戻って来た皆と共に、再びシロガネの背に跨がって空へと飛び上がる。
チャージャもブルちゃんも、なんだかすっきりした顔で手を振っている。

ん? ブルちゃんも?

見えなくなった所で、ブルちゃんと何を話していたのか聞いてみると、ブルちゃんもブルちゃんで、皆に相談していたらしい。

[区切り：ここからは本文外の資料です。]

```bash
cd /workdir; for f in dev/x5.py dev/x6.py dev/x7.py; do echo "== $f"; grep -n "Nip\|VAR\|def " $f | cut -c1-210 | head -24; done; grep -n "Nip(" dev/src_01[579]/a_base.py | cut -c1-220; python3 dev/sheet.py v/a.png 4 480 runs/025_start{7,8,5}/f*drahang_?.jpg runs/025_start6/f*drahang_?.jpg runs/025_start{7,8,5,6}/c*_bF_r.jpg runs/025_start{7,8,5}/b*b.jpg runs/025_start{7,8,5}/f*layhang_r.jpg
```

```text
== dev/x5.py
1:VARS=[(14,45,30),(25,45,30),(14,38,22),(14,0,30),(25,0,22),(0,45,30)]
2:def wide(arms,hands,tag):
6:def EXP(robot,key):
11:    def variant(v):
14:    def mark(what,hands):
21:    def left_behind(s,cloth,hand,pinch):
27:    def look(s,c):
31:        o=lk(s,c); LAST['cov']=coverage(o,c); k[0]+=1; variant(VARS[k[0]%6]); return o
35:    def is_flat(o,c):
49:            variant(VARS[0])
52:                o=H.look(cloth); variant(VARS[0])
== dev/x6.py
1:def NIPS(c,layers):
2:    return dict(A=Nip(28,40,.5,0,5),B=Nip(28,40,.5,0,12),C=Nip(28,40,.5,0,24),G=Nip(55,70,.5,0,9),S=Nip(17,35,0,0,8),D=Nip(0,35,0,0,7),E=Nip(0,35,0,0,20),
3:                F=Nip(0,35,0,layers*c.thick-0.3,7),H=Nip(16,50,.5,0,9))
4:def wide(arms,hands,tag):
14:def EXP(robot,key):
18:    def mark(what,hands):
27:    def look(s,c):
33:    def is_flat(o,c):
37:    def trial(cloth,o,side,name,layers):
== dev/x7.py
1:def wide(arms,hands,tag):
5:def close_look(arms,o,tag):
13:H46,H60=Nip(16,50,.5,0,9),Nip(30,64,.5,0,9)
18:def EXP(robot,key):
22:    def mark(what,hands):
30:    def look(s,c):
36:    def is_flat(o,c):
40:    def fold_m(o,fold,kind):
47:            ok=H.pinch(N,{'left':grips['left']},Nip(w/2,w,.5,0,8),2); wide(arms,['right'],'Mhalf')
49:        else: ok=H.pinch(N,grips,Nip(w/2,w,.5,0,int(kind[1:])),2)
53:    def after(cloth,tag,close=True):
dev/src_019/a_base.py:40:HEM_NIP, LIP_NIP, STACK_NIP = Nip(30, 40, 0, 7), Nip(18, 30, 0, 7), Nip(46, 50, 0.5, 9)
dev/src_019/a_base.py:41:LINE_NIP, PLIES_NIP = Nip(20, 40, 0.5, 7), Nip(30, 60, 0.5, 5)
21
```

「最終的には、気持ちが通じなくとも、チャージャの幸せな姿を見ていられれば良いと落ち着いたのじゃ」

うう、報われない恋の常套文句じゃないですか。

「どうなるなるのかなぁ? あの2人」
「チャージャ次第だの」
「・・・。遺伝子的に、子供って出来るんだろうか…」
「そこまでは分からぬの」

一抹の不安を残しつつ、幸せになれるよう祈りながら、空を急いだ。













夕方頃、ダンジョンの街へ着いた。二度と行かないかもしれないと思ってたけど、あそこのお嬢様にまた来るって言っちゃったしね。いろいろ忙しさもあって足が向かなかったのもあるけど。
久しぶりに訪れたら、怒られた。なんでもっと頻繁に来ないのよと。ごめん。

犬のフリードどは大分仲良くなったようで、ふふんと言いながらどれだけ仲良くなったかを見せられた。まあ、普通に取ってこいを出来るようになって、普通に走ったりして遊んでいるだけだったけど。お手とお代わりも出来るようになっていたから、前進はしているのだわね。
シアに引き留められたので、時間も時間だったのでまた泊まらせて貰った。ここの風呂は豪華でいいわ。

次の日、ぐずるシアを宥め、お別れを言って旅立つ。

「またいつでも来なさいよ!」

とシアが叫んでいるのを聞いた。
もう来れないって説明したんだけど、分かってなかったかな?















次はあのコロシアムの街だ。なんて名前だっけ? 確か豆関連の名前だったはずだけど?
あそこのコロシアムの人には世話になったし、一応礼を言って行こうと思ったんだけど。
受付の所に行って、聞いてみる。

「すいません、ターレンさんて人、どこにいらっしゃいますか?」
「はあ。ええと、ここじゃ分からないんで、あっちに事務所があるんで、そこで聞いて下さい」

そう言われたので事務所へ。

「すいません、ターレンさんにお会いしたいんですけど」
「はい。お約束をしておりますか?」
「いえ、特に」
「では、まずは予約をお取り頂いてよろしいでしょうか?」

あ、これ時間かかるやつだ。

「じゃあいいです」

そう言って立ち去る。
あの時会えたのは幸運だったのだろうか。

「妾の事を言えば、すぐに取り次いでもらえたやもしれぬのに」
「忙しそうだし、いいよ」

ただ挨拶するだけに呼び出すってのもね。それに、どうしても会いたいって訳でもないしね。
なのでその街から早々に出て行ったのだった。




後になって、黒猫を抱いた女性の話を知り、ターレンが会いたかったと悔しがったのは余談である。